ドキドキ感がないということで、それまでの恋愛では、これをいったら嫌われるんじゃないか、本当に好きなのかなとか、不安な気持ちで押しつぶされそうになることもあったし、自分をうまく表現できないことがもどかしい時もあったのに、Hくんとの付き合いでは、全くそんな感情も湧かず、言いたいこと、やりたい事を伝える表現力を身につけた。
それが、後の恋愛に役立ったのかはさておき、自分を表現する力は、身についた。例えば、カラオケ。カラオケは、正直苦手だった。でも、Hくんと歌うと、もれなく何でもハマってくれらという特典があったので、気持ち良く歌うことができて、苦手意識もなくなった。何もかも可愛いといってくれて、おならでさえ我慢するなと言われて、一回思い切ってしてみたら、喜んでくれたので、Hくんの前ではやりたい放題で腸内環境には良かったに違いない。
一緒にいて楽しいし楽だったけど、身体の関係はなくなっていった。
それまでは、自分で言うのも恥ずかしいけれど、どこがミステリアスで、女としてのフェロモンは持ち合わせていたつもりだった。

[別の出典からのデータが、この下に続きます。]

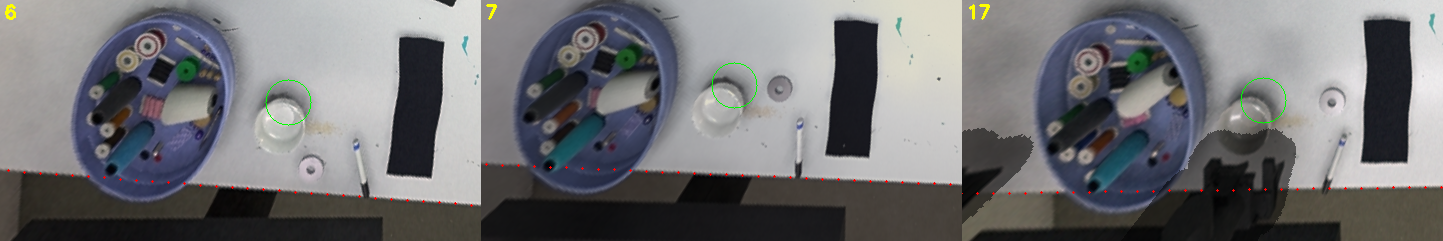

常に、セックスに対して臨戦体制がある自分と、セックスはないけれど、男女関係なくワイワイ楽しむ自分。どちらも自分だけど、どちらがが好きかといったら、前者だったのかもしれない。
学校を卒業するまでは、同じ目標を持ち協力しあった。卒業後私は国公立系の大きめの病院に就職になった。そこでは、それまでと違う出会いがあった。
私にとっては刺激的な毎日。Hくんにとってはいつもの日常。同棲し、数年たち24歳の頃結婚の話も出ていた。ただ、常にこのままでいいのかと言う思いが胸の中にあった。
お互いの家族にも会っていたし、流れ的にはそんな話にもなる。どこか、何かが違うと思いながら結婚話が進んでいった。